L’absence d’un appel d’offres transparent a empêché toute concurrence, ce qui aurait pu maximiser les revenus pour l’État. Pour l’économie nationale, les retombées directes risquent d’être marginales. D’une part, la décote appliquée réduit considérablement l’entrée de liquidités dans l’économie réelle. D’autre part, en évitant les comptes du Trésor public, ces capitaux échappent totalement aux mécanismes de péréquation, de fiscalité et d’investissement dans les infrastructures prioritaires. Enfin, la gestion de montants aussi massifs en espèces augmente fortement le risque de détournement de fonds au profit d’intermédiaires non identifiés.

L’influence de Moscou : un droit de regard payant

Le parcours de ces 300 tonnes de yellowcake s’inscrit dans un contexte géopolitique complexe. En mai 2024, des informations faisaient état de négociations pour une vente à l’Iran via la SOPAMIN, une initiative rapidement bloquée sous la pression diplomatique américaine.

Par la suite, le stock avait été promis à des entités russes, mais le transfert physique n’a jamais pu s’effectuer. Le cargo Matros Shevchenko, navire marchand russe, avait stationné au port de Lomé pour charger la marchandise, mais avait finalement repris la mer les cales vides, la logistique n’ayant pu être finalisée dans les délais impartis. Bien que le contrat initial n’ait pas été honoré financièrement par les acquéreurs russes, ces derniers ont conservé une position d’influence dans les négociations.

Pour finaliser la transaction actuelle avec la société roumaine Nuclearelectrica, un avis de non-objection a dû être obtenu auprès des interlocuteurs russes. En échange de leur accord pour débloquer le stock, ces derniers auraient exigé un pourcentage direct sur le montant de la nouvelle vente, prélevant ainsi une redevance qui diminue davantage le montant net revenant théoriquement aux caisses publiques du Niger.

Le cadre réglementaire européen et les instances de contrôle

La concrétisation de cet achat par SN Nuclearelectrica soulève d’importantes questions juridiques au niveau européen. La Roumanie étant un État membre de l’Union européenne, ses approvisionnements en matières nucléaires sont soumis à des mécanismes de contrôle particulièrement stricts.

Deux organismes principaux encadrent ces mouvements au sein de l’Union européenne. L’Agence pour l’Énergie Nucléaire veille au respect des normes de sécurité et de transparence sur la chaîne d’approvisionnement. Parallèlement, l’Agence d’approvisionnement d’Euratom doit impérativement valider tout contrat de fourniture de matières nucléaires, disposant d’un droit d’option et surveillant la traçabilité des transactions afin de prévenir le blanchiment et les distorsions de marché.

Il reste à déterminer si une transaction réglée en espèces et issue d’un circuit non conventionnel peut recevoir le feu vert de l’Agence d’approvisionnement d’Euratom.

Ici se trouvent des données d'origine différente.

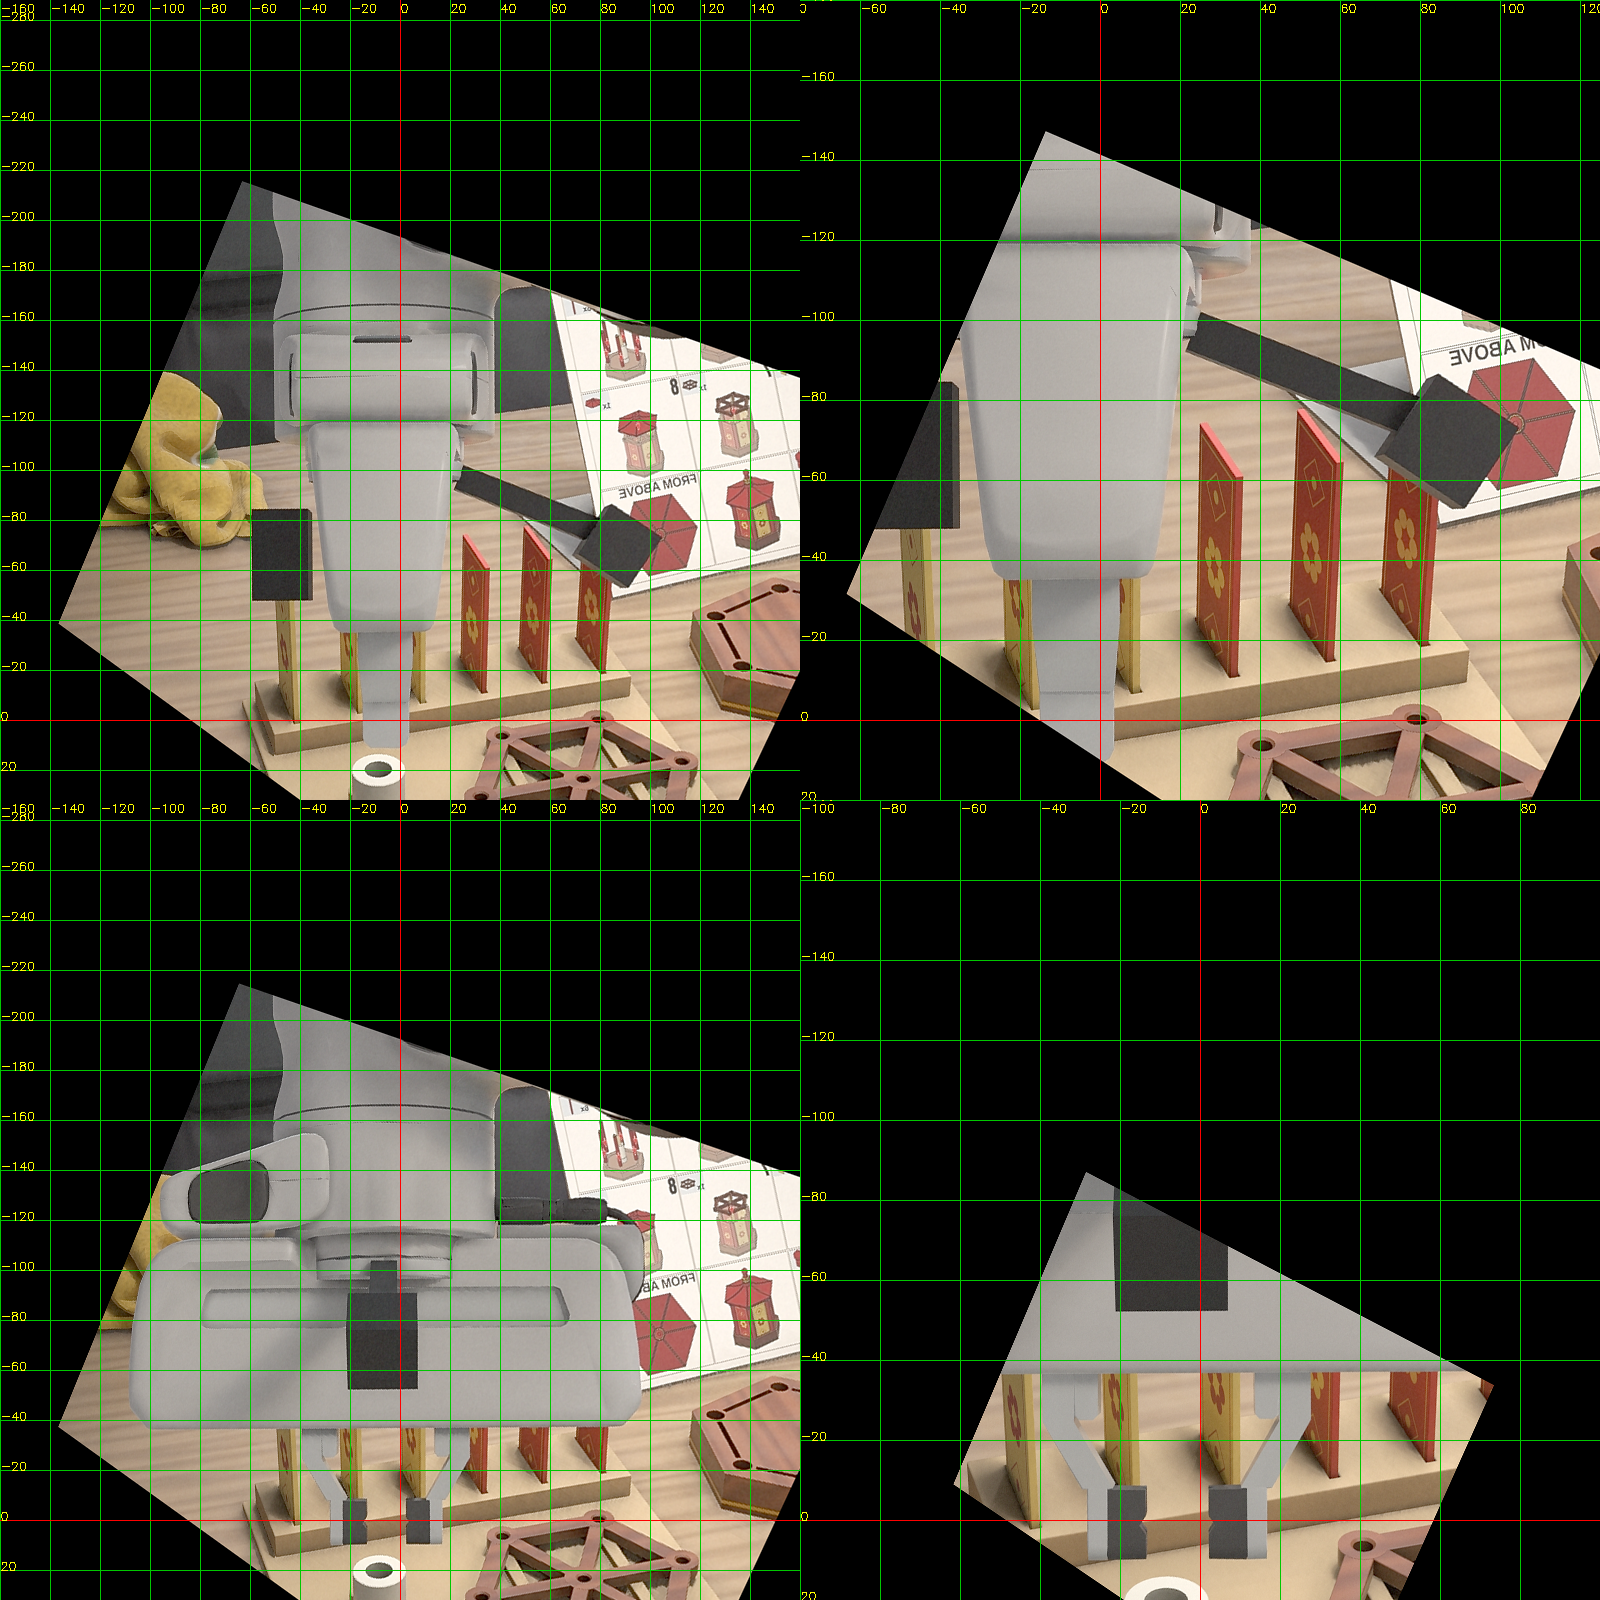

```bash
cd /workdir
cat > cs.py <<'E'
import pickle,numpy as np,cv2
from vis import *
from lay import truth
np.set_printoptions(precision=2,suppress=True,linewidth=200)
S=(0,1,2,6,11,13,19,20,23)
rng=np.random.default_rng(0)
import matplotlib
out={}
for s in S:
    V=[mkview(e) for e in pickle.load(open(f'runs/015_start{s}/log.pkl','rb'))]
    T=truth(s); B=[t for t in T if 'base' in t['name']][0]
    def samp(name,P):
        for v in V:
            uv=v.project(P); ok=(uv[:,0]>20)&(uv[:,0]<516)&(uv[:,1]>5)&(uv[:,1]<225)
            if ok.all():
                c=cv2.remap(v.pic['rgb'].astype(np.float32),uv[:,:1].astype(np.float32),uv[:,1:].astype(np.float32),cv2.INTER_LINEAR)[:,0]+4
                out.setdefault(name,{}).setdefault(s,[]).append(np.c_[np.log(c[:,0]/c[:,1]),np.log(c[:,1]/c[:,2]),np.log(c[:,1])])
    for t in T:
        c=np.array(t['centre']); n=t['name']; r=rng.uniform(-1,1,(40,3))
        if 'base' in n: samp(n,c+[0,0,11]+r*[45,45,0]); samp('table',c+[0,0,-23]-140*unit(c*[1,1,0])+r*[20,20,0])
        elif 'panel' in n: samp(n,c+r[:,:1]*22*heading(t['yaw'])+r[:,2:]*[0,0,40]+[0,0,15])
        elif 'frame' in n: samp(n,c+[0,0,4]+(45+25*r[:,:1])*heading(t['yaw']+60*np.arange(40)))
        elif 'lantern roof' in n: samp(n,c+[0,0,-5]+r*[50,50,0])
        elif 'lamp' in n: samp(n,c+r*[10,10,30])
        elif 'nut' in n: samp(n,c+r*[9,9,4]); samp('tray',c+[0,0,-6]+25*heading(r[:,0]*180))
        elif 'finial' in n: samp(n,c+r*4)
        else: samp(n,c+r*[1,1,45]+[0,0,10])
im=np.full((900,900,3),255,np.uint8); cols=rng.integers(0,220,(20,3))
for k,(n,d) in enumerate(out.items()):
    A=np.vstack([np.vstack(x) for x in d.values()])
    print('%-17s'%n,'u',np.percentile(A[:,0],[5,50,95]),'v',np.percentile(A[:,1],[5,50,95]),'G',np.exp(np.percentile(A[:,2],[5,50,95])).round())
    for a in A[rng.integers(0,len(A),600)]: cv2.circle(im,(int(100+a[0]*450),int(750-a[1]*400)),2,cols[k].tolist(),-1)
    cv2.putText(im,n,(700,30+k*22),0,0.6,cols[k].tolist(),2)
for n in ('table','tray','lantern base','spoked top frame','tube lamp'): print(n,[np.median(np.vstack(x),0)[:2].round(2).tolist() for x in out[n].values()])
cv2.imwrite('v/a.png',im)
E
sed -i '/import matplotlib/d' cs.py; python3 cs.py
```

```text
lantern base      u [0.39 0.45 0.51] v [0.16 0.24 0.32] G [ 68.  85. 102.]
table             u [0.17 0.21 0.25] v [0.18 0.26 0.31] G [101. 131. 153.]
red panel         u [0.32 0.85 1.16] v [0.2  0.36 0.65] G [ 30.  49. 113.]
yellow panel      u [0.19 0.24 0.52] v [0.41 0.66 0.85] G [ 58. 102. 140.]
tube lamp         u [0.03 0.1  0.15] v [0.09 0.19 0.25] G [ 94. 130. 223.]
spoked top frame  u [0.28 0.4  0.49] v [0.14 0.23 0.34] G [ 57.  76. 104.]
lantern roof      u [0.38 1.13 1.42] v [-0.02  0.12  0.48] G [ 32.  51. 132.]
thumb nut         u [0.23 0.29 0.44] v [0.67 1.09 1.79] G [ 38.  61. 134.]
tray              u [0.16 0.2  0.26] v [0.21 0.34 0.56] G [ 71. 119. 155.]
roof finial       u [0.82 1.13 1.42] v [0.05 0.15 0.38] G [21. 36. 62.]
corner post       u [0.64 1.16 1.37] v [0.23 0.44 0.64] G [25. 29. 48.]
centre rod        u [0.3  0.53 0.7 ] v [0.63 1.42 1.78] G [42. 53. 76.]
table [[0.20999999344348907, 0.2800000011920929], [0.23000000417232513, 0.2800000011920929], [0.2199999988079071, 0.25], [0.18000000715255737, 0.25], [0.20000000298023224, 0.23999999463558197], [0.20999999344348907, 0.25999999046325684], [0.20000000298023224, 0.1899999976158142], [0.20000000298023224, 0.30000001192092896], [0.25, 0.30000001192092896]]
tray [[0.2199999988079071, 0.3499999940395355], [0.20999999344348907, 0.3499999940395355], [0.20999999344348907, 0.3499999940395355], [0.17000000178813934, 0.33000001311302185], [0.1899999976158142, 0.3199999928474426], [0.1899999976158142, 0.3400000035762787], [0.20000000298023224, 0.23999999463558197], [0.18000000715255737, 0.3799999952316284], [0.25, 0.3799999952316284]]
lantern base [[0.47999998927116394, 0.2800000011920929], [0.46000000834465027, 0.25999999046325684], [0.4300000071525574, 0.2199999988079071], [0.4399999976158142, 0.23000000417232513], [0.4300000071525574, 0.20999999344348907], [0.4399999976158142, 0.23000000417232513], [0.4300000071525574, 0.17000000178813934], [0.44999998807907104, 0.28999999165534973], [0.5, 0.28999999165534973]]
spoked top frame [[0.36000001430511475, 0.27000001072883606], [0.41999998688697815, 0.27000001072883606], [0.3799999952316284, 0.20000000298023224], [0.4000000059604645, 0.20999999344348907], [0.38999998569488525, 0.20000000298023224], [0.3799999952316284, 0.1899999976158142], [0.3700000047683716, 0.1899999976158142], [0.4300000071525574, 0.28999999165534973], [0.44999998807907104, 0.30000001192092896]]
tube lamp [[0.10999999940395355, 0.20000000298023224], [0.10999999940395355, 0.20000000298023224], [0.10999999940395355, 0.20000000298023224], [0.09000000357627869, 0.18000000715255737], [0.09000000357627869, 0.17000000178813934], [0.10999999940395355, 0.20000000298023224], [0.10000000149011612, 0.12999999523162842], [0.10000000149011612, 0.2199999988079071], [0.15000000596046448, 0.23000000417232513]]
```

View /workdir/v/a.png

Si l’opération venait à enfreindre les directives européennes sur la transparence financière et le contrôle des matières fissiles, l’acheteur roumain s’exposerait à de lourdes sanctions réglementaires.

Une clarification essentielle pour l’avenir minier

Il est important de distinguer clairement ce stock de 300 tonnes des autres litiges internationaux en cours. Le groupe français Orano a déjà confirmé que ce tonnage précis relevait strictement de la quote-part attribuée à la SOPAMIN, le séparant nettement des volumes faisant l’objet de procédures d’arbitrage devant le Centre international pour le règlement des différends relatifs aux investissements.

La propriété de la SOPAMIN sur ces 300 tonnes n’est donc pas contestée sur le plan du droit minier. C’est bien la gestion opérationnelle et financière de cet actif national qui pose problème. Alors que le discours officiel met en avant la reconquête de la souveraineté économique et la réappropriation des ressources naturelles, la conduite de cette transaction en dehors des mécanismes de contrôle nationaux et internationaux crée un paradoxe évident. La souveraineté financière implique la reddition de comptes et la protection des actifs nationaux contre les bradages et les prélèvements d’intermédiaires étrangers. Les citoyens et les observateurs économiques restent dans l’attente de clarifications officielles et de pièces justificatives attestant du réinvestissement réel de ces fonds dans le Trésor public.